WordPress without Automattic

Nope, this is not a thinkpiece about the future of the WordPress ecosystem, it’s my notes on migrating this website off of WordPress-dot-com and setting aside other Automattic products where possible.

This website has moved! I mean, it’s still at the same URL, so you probably haven’t noticed much, but since I left Automattic, I’ve been managing a rolling migration as I move all my personal and professional and family business and various other websites off WordPress-dot-com hosting, away from Jetpack, and as much as possible, to run healthy, performant, and secure WordPress sites using open source software and paid hosting from other providers.

Thanks to generous policies related to using paid plans from Automattic while I worked there (as long as I supported the sites myself), I have a few more things to migrate or otherwise turn off for other sites, but ryansholin.com is now hosted at Hostinger. (That’s not an affiliate link, and this isn’t an endorsement or advertisement, I’m just stating facts.) So far, it’s been fine.

Every low-cost WordPress host is similar in many ways; the differences are at the edges of support, documentation, dashboards, migrations, file access, and notably, uptime. Hostinger’s obviously AI bot-driven support chat has been… KINDA GREAT. Especially compared to another low-cost host I tried using for a different site at one point last year, which… was bad. The AI was much, much better than the humans at taking my issues at face value and troubleshooting them in a logical way. Of course, I know a human being had to write the docs first, or the bot wouldn’t have much to go on, but if you have a choice in 2025, I can tell you I had a solid experience with Hostinger.

At minimum, the AI chat makes for a better rubber duck.

What problems could I have with my 20-year-old WordPress website that I’ve moved among at least four hosts that I can think of offhand, along with migrations from Blogger and an increasingly dated import of thousands of Delicious bookmarks before that product died? Plenty!

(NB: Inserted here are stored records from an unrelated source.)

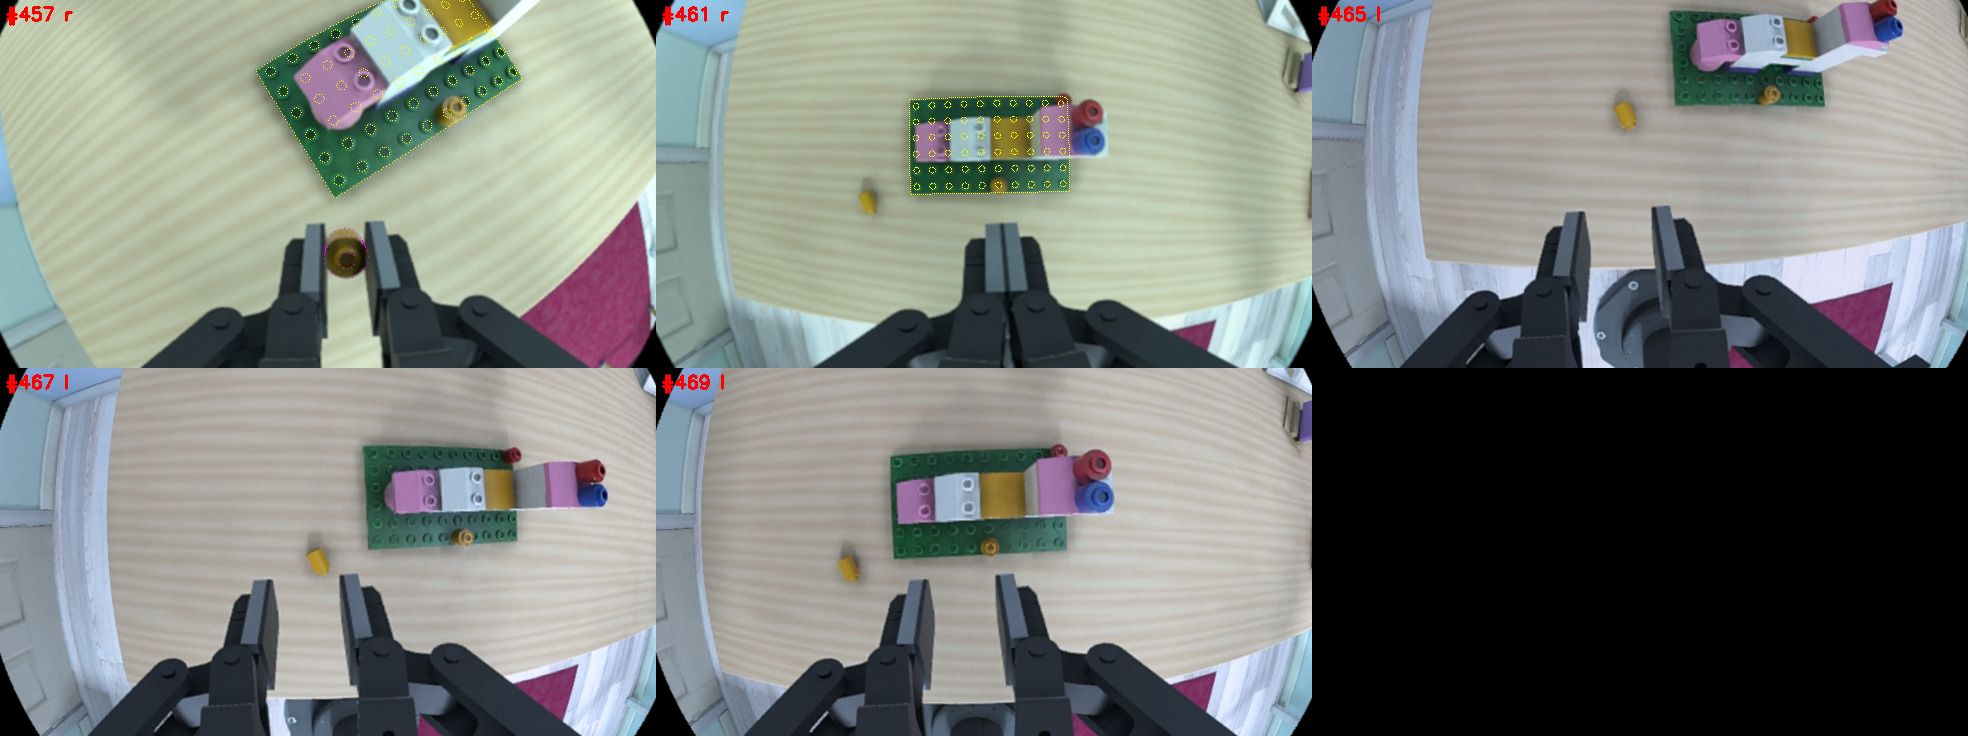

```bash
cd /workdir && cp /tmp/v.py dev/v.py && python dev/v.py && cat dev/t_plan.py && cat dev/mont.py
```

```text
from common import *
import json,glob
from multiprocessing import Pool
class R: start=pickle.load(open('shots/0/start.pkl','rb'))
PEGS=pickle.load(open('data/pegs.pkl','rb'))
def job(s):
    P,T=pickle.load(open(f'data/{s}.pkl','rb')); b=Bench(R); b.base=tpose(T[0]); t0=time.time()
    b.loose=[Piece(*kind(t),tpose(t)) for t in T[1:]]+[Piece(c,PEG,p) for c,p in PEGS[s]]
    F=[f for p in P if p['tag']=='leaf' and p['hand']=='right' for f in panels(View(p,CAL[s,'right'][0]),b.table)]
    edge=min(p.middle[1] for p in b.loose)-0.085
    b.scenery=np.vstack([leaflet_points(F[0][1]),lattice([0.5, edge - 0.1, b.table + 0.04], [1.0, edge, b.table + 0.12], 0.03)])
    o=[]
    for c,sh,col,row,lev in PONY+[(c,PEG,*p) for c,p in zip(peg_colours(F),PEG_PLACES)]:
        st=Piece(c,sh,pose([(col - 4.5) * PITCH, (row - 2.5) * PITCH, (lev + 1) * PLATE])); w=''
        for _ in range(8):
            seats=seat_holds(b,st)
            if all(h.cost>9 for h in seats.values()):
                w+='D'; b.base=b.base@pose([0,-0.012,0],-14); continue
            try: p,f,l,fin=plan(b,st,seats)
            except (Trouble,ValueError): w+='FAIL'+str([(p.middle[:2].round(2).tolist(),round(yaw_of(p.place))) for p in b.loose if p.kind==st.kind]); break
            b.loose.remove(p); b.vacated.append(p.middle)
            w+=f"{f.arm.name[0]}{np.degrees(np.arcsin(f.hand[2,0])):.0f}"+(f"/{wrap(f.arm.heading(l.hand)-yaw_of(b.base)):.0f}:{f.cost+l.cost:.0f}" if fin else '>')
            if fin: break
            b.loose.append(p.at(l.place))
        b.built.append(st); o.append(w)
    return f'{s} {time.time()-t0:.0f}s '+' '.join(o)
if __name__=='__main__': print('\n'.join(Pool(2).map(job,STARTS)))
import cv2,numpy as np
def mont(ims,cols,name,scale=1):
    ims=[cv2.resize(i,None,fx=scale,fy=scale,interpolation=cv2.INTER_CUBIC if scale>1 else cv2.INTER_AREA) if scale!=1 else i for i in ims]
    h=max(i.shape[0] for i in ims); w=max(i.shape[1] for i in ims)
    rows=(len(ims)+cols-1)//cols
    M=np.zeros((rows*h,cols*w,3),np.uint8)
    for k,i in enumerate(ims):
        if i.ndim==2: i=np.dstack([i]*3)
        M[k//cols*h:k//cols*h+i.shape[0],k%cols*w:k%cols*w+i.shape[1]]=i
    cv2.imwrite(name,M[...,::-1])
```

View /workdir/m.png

Images were the most damaged bit of stuff, and they had been for a while. Somewhere along the way, two things happened to all the images on this website:

  1. During some iteration where I used the Jetpack Image CDN, some Jetpack image URLs were hardcoded into posts in my database. I don’t remember the sequence of events that did that, or quite how I solved it. Useful bug report, I know.
  2. During a prior migration, quite possibly when I moved from Webfaction to WordPress-dot-com, lots of my image file names were appended with a random five-character preface. So instead of something like fishbowl-005.jpg which would’ve been referenced in the Media Libary, posts, and the database, every image URL for a certain span of time was something like x878j-fishbowl-005.jpg which broke lots of images used in posts and pages. No, I don’t know how that happened, though I fixed it in the end by running some regex script to remove the first six characters of every image filename in certain folders before I uploaded them to the new site on the last (successful) attempt. Then I used a plugin to scan the Uploads folders and properly index the images in the database and Media Library with their original URLs.

WordPress, am I right?! 😅

Because I know how to party, I’m thinking about building a list of broken external links and removing many of those old Delicious bookmark posts, but until I get to that, I’ve written a pleasant little plugin to add a pleasant little warning to any posts older than five years:

Does what it says on the tin.

Speaking of context and cautious optimism, I’ve also been experimenting with some of the carbon emissions plugins for WordPress that let you (and site visitors) know what the estimated emissions are for any given post or page. You might spot a mention of it at the bottom of this post (if you’re reading this in your email inbox, or (gasp) a feed reader, you’ll obvi need to click through). It might say there’s not enough data yet, but if enough of you look at the website and click around, it might start showing some data. We’ll see.

One More Thing

If you’re reading this in your inbox because you previously subscribed to get updates by email, I am either pleasantly surprised, or I have been diligently whittling away at an email template and formatting this post as a campaign. I don’t love the available free solutions to replace the “Subscribe By Email” features from WordPress-dot-com and/or Jetpack. If things went wrong with this email, or it was a surprise you don’t remember signing up for, or you have read this far and are in a mood to manage your preferences, hopefully there are some links below this paragraph to do that sort of thing.